Будь Робер каким-нибудь Валме, он бы нашел что ответить, а не стоял столбом. Зазвенело – за спиной что-то разбилось. Робер торопливо оглянулся. На ковре среди золотистых осколков белела лилия. Не пытайся бежать от песни, слушай, чувствуй, и ты воскреснешь…
– Что ты сказал?
Разве он что-то говорил?
– Я не уйду, Марианна. Не смогу…
Бессильные слова царапали горло не хуже рыбьих костей, но она поняла. И простила.
3
– Устраивайтесь, господа. Генерал Райнштайнер сейчас будет. Что нового?
– Старый Ульрих-Бертольд кричит и топает ногами. Ему не понравился поход и то, что он оказался малоудачным. Нас он тоже ругает, но меньше, чем дриксов и новые времена. – Йоганн улыбнулся так открыто, что Жермон удержался от встречной улыбки лишь потому, что думал об Ойгене. – Мой генерал, можем мы пользоваться случаем и выражать вам свое сочувствие и свои поздравления…
– Йоганн!.. Мой генерал, мой брат хотел сказать…
– Я понял, что он хотел сказать. – Это было неприлично, но на сей раз сдержать улыбку не удалось. – Я потерял сестру и восстановил репутацию, но главное для нас сейчас война. Арно, ты уже знаешь, что с согласия Давенпорта переходишь в авангард?
– Да, мой генерал.
– Пойдешь ко мне порученцем. Не прижимай уши, в тылу держать не стану.
– Мой генерал, я принесу больше пользы в конной разведке.
– Думать, а потом проверять, что надумал, можно и при штабе. Ойген, либо ты опоздал, либо мои часы спешат.

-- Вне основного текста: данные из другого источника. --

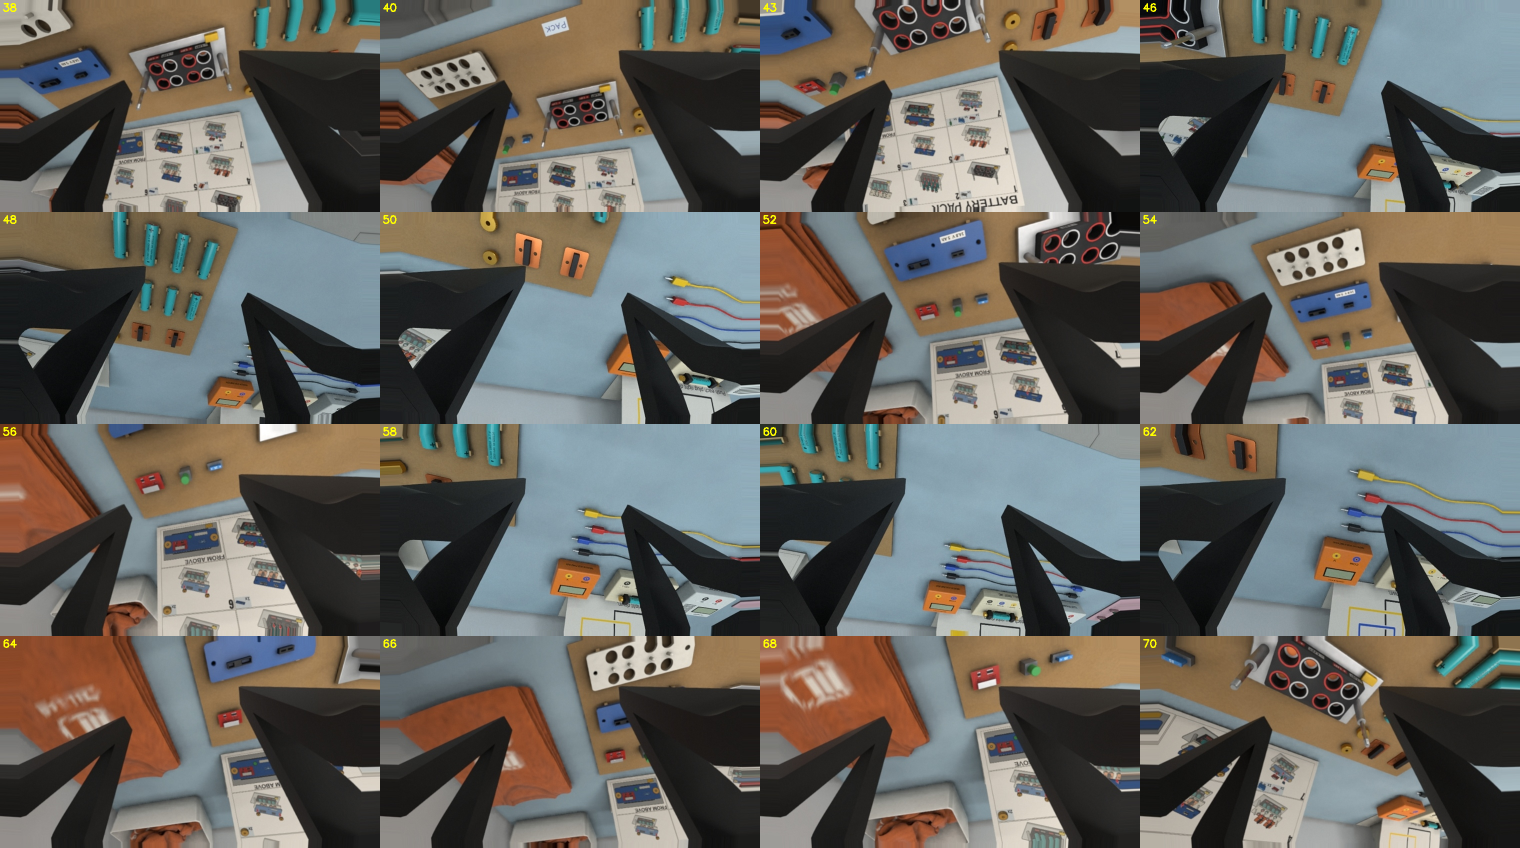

– Я задержался и приношу свои извинения. Господа, – глаза Райнштайнера поочередно обдали льдом троих теньентов и полковника, – садитесь. Сперва вам придется отвечать на мои вопросы, затем узнать некую новость, которую вам придется держать при себе впредь до соответствующих распоряжений. Преждевременное разглашение полученных сведений является государственной изменой. Вы меня поняли? Прошу отвечать по очереди.
– Да, – быстро сказал Арно.
– Я все понимал, – отчеканил Йоганн.
– Да, я понял.
– Да, мой генерал.
– Очень хорошо.
Валентин был невозмутим как бергер, а бергеры честно готовились выслушать начальство. Арно тоже готовился и пытался казаться спокойным, а казался упрямым. Если б с ним поговорила мать, было бы проще…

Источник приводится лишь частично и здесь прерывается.